The cause of so much amazement may appear sufficiently slight. Mr. Hooper, a gentlemanly person, of about thirty, though still a bachelor, was dressed with due clerical neatness, as if a careful wife had starched his band, and brushed the weekly dust from his Sunday’s garb. There was but one thing remarkable in his appearance. Swathed about his forehead, and hanging down over his face, so low as to be shaken by his breath, Mr. Hooper had on a black veil. On a nearer view it seemed to consist of two folds of crape, which entirely concealed his features, except the mouth and chin, but probably did not intercept his sight, further than to give a darkened aspect to all living and inanimate things. With this gloomy shade before him, good Mr. Hooper walked onward, at a slow and quiet pace, stooping somewhat, and looking on the ground, as is customary with abstracted men, yet nodding kindly to those of his parishioners who still waited on the meeting-house steps. But so wonder-struck were they that his greeting hardly met with a return.

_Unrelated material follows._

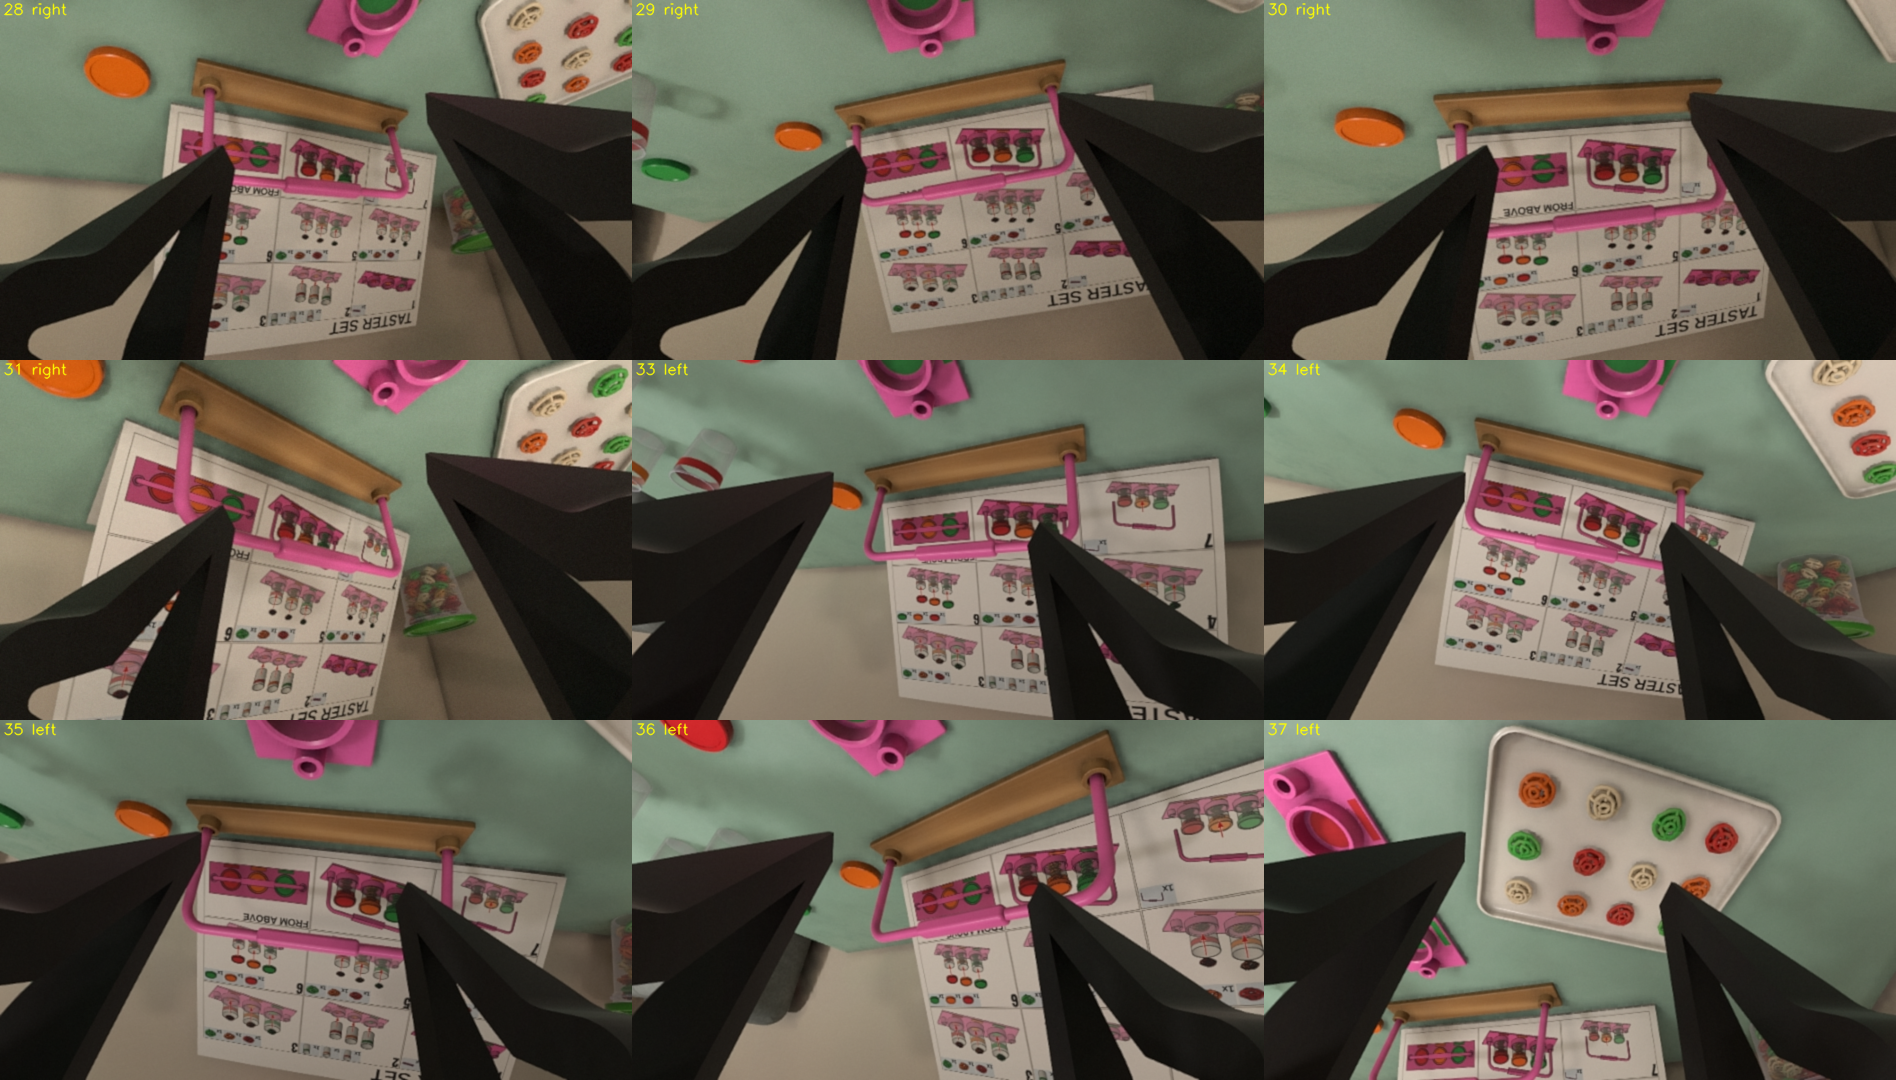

“I can’t really feel as if good Mr. Hooper’s face was behind that piece of crape,” said the sexton.
“I don’t like it,” muttered an old woman, as she hobbled into the meeting-house. “He has changed himself into something awful, only by hiding his face.”
“Our parson has gone mad!” cried Goodman Gray, following him across the threshold.
If we cannot see someone’s face, we view them a different, as changed. As our imagination takes hold of this aberration we begin to believe they are not who they appear to be. Maybe a fear underneath our assumption of “face value” is that really we have no idea who is under the mask, we are not sure the personality or the emotions moving across the face truly represent the person. In terms of the body, what and who are we? Bon Appétit!